The report cited experts and activists as saying that as he consolidates his power, President Xi Jinping was waging the most severe systematic suppression of Christianity in the country since religious freedom was written into the Chinese constitution in 1982.

The report cited a Christian pastor in the Henan city of Nanyang as saying crosses, bibles and furniture were burned during a raid on his church on Sep 5.

China’s law mandates that religious believers worship only in congregations registered with the authorities. However, many millions belong to so-called underground or house churches that defy government restrictions.

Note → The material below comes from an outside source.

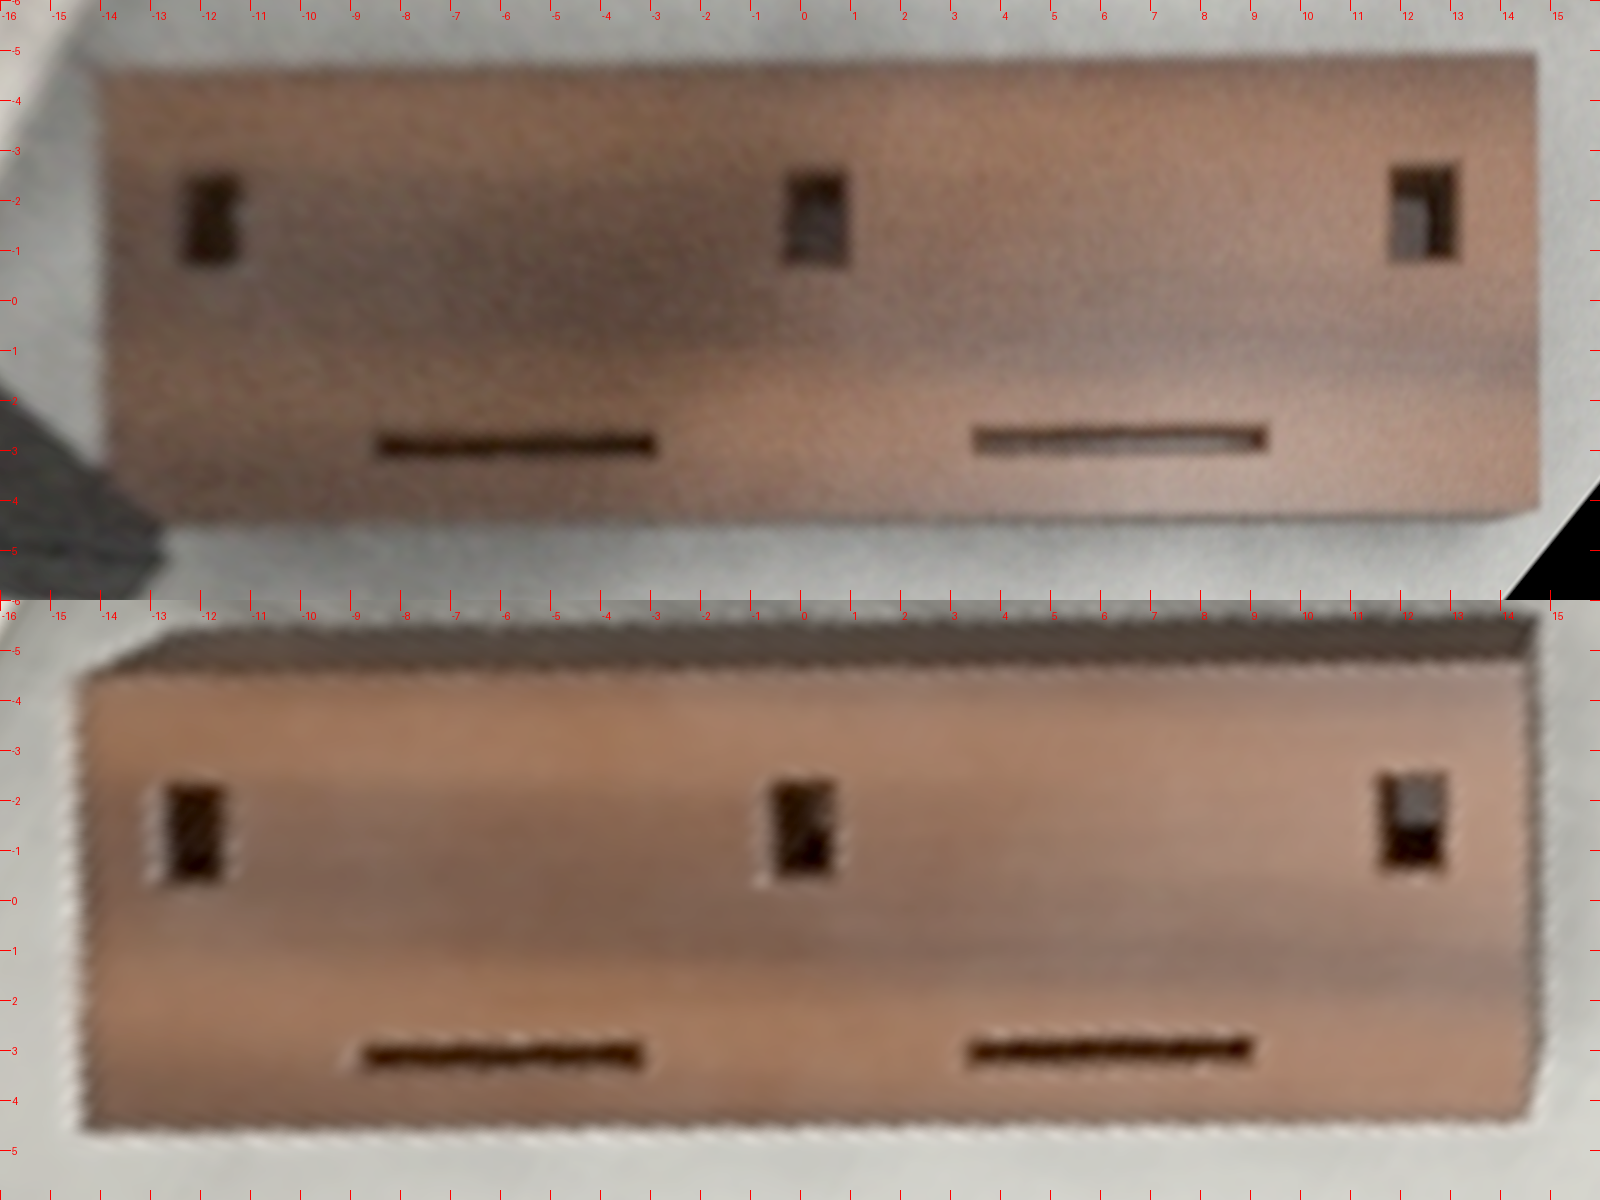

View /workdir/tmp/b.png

In Beijing, the Zion church, known as the largest house church in Beijing, with six branches, was shut on Sep 9 by around 60 government workers who arrived at 4:30 pm accompanied by buses, police cars and fire trucks, the church’s pastor, Ezra Jin Mingri, was cited as saying. The officials declared the gatherings illegal and sealed off church properties, after having already placed a freeze on the pastor’s personal assets.

The report noted that all of China’s officially recognized religions appeared to have been affected by the crackdown.

In the most extreme very recent example, an estimated 1 million Uyghurs in Xinjiang have been arbitrarily detained in indoctrination camps where they are forced to denounce Islam and profess loyalty to the Communist Party.

The report noted that China currently had an estimated 38 million Protestants, with experts predicting that the country will have the world’s largest Christian population in a few decades.